One feature I inquired about was the ability to send pictures in the main chat room, since I thought this might help with facilitating a chat by posting graphics of the questions. She understood my request and then shared how hard the team has been debating whether or not to allow pictures in the main chat room (they are allowed in individual messages). In my mind, I couldn’t understand why this was such a big issue.
But then Aerial dropped a truth bomb that made it all clear. The main chat room is where most people get their feet wet. There’s a sacredness to being anonymous. While I am super on the ball when it comes to talking about my cancer experience, this may not be everyone’s decision. Preserving a space where you can just be an avatar makes it a safe place to be Justin B. as opposed to Justin Birckbichler, King of the Ball Puns. Once you feel secure and welcome in the community, you can branch out into DMs and share as many pics as you want with your newfound friends.

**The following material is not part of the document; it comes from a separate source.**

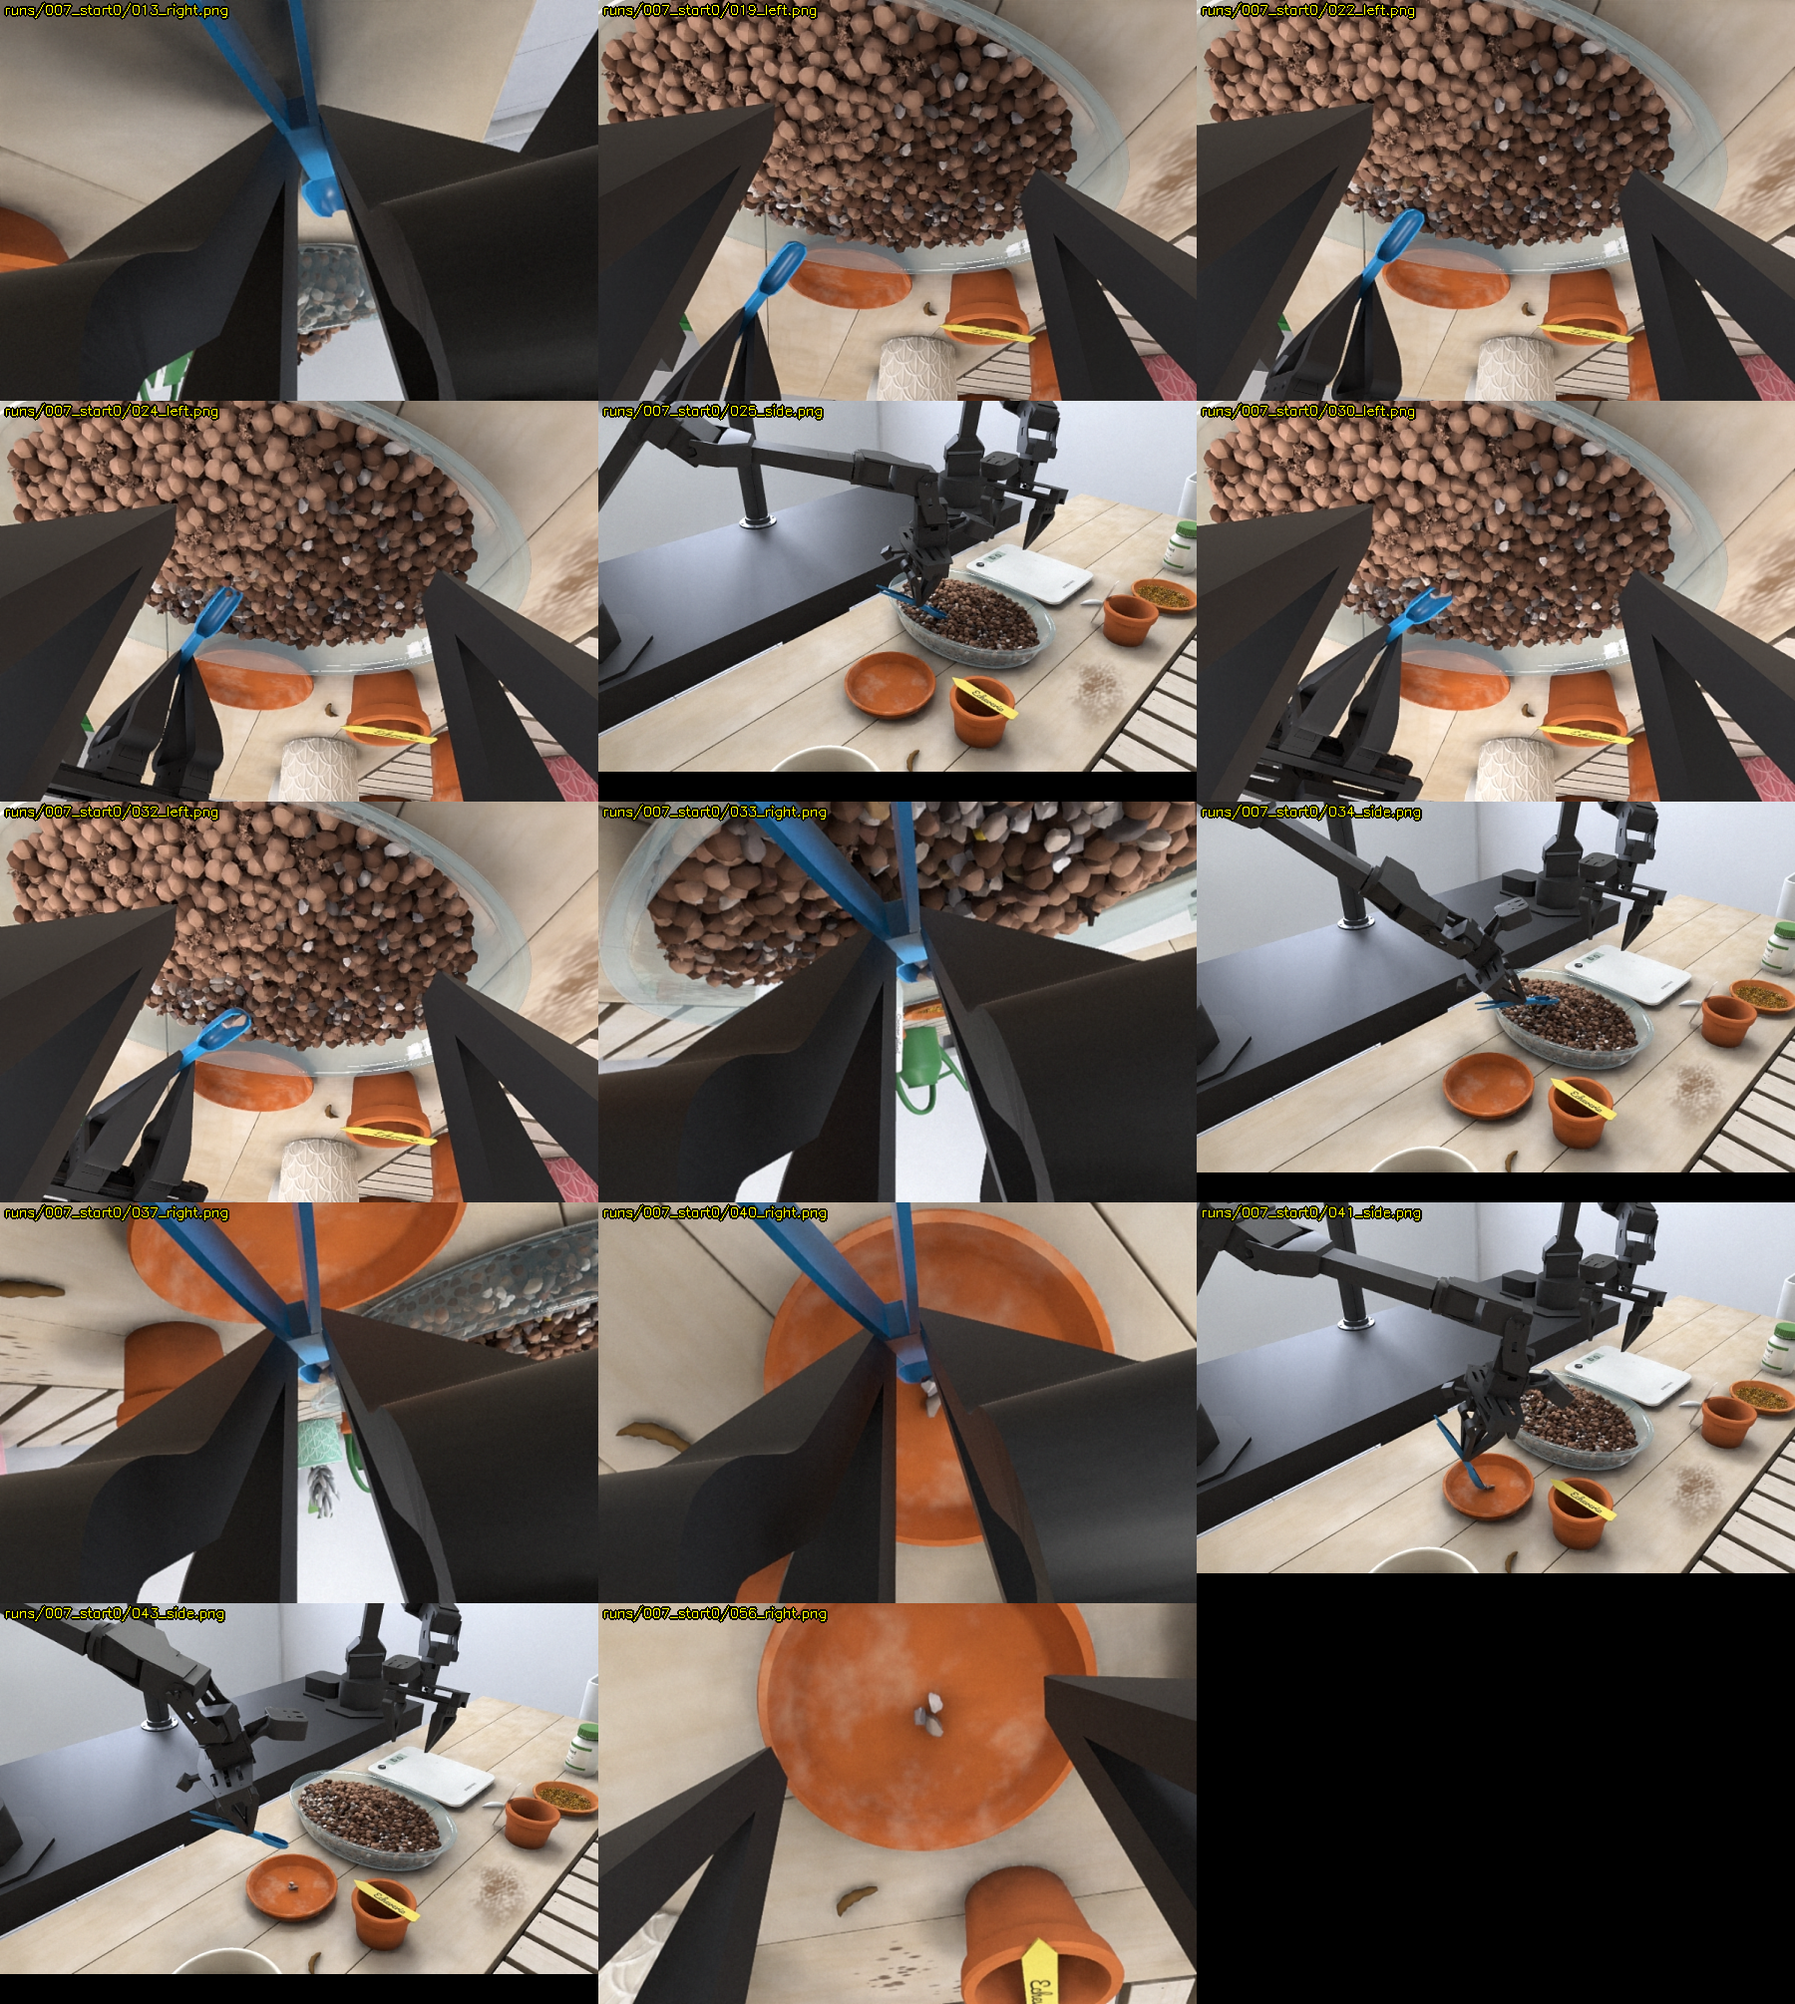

That single anecdote really illustrated how much integrity Gryt Health has behind the scenes. They are truly a great company of many extraordinary individuals, and I am proud to say I am not receiving any compensation in saying this (aside from a cool hat and shirt, but that’s since I’m an Uber Ambassador — it’s a real thing!). Thank you, Gryt, for making such an awesome place in the Stupid Cancer app, and I can’t wait to write the eventual third edition of this post…
And by then, I fully expect the Ballroom to be 100% operational for those of us who are operating with 50% of the standard amount of testicles.